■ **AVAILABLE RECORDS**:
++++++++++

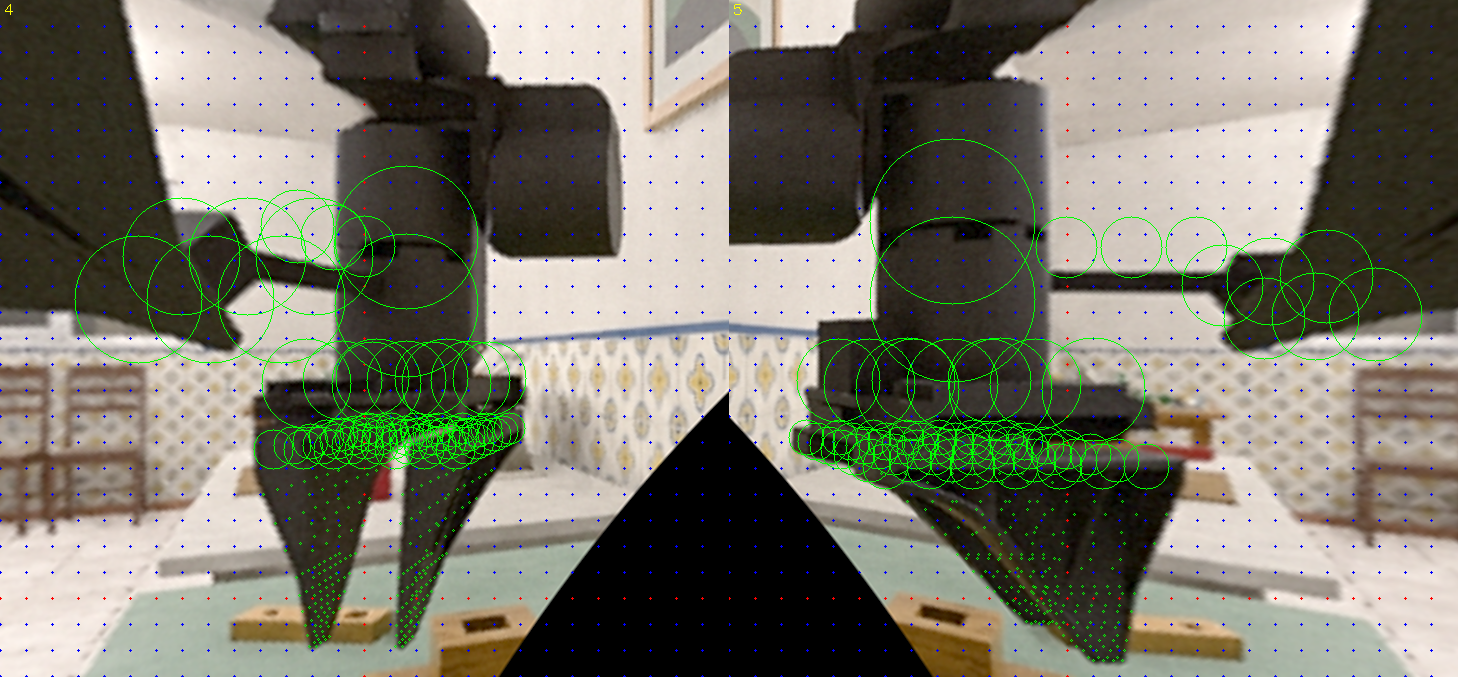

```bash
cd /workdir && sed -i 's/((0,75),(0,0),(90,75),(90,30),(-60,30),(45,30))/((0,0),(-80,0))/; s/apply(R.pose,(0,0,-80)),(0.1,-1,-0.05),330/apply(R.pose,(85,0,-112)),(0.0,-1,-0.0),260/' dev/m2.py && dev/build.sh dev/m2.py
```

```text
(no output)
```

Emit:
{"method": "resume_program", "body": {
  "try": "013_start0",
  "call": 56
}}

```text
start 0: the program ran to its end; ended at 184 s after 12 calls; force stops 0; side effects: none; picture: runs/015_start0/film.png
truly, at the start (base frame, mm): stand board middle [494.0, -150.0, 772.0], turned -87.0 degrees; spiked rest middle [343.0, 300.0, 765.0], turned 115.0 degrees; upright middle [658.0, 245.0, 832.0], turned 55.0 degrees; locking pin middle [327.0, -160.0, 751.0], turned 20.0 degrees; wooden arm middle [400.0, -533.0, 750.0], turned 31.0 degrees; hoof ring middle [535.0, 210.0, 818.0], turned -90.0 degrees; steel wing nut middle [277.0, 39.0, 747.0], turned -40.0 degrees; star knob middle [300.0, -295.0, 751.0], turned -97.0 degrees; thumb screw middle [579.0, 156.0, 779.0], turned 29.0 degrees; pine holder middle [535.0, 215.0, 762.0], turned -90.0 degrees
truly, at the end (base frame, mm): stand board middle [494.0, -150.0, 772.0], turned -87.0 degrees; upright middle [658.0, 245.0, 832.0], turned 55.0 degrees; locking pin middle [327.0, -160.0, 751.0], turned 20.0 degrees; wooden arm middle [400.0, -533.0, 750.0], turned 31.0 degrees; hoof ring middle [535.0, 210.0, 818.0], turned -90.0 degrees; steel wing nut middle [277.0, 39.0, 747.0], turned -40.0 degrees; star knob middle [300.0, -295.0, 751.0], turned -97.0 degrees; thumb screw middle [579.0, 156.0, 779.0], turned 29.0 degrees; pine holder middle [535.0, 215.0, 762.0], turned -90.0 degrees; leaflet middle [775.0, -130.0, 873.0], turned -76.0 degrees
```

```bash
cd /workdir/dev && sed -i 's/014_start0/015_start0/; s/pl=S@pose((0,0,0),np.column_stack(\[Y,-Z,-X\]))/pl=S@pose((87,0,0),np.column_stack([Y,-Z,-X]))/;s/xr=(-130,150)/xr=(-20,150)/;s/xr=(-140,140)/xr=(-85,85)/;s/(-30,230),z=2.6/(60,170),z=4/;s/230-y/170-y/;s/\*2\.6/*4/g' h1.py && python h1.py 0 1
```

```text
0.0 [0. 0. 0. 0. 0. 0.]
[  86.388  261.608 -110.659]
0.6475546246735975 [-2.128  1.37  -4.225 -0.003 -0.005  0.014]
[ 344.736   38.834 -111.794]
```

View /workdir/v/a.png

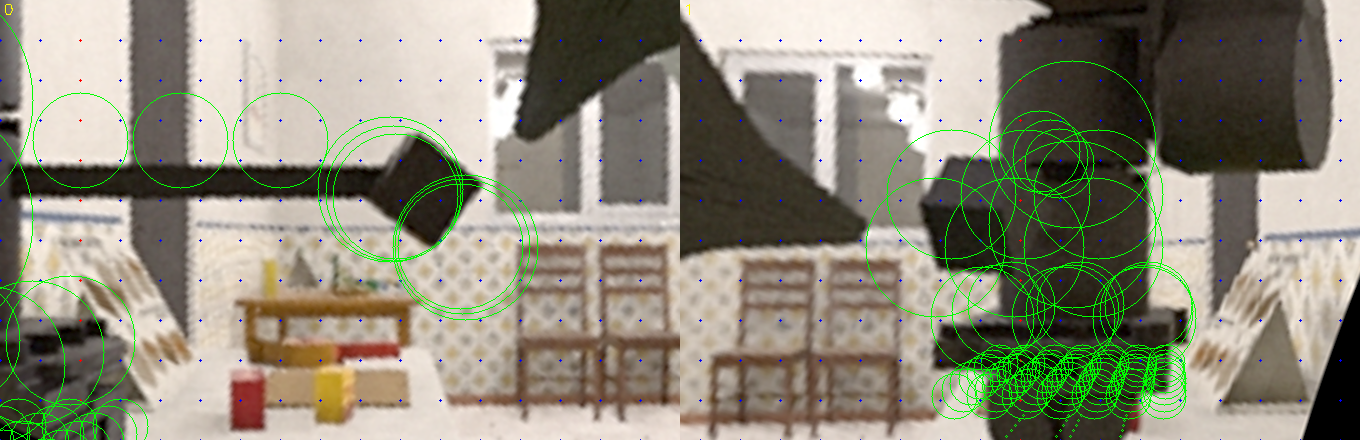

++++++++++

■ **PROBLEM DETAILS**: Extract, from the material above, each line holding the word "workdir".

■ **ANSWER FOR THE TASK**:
cd /workdir && sed -i 's/((0,75),(0,0),(90,75),(90,30),(-60,30),(45,30))/((0,0),(-80,0))/; s/apply(R.pose,(0,0,-80)),(0.1,-1,-0.05),330/apply(R.pose,(85,0,-112)),(0.0,-1,-0.0),260/' dev/m2.py && dev/build.sh dev/m2.py
cd /workdir/dev && sed -i 's/014_start0/015_start0/; s/pl=S@pose((0,0,0),np.column_stack(\[Y,-Z,-X\]))/pl=S@pose((87,0,0),np.column_stack([Y,-Z,-X]))/;s/xr=(-130,150)/xr=(-20,150)/;s/xr=(-140,140)/xr=(-85,85)/;s/(-30,230),z=2.6/(60,170),z=4/;s/230-y/170-y/;s/\*2\.6/*4/g' h1.py && python h1.py 0 1
View /workdir/v/a.png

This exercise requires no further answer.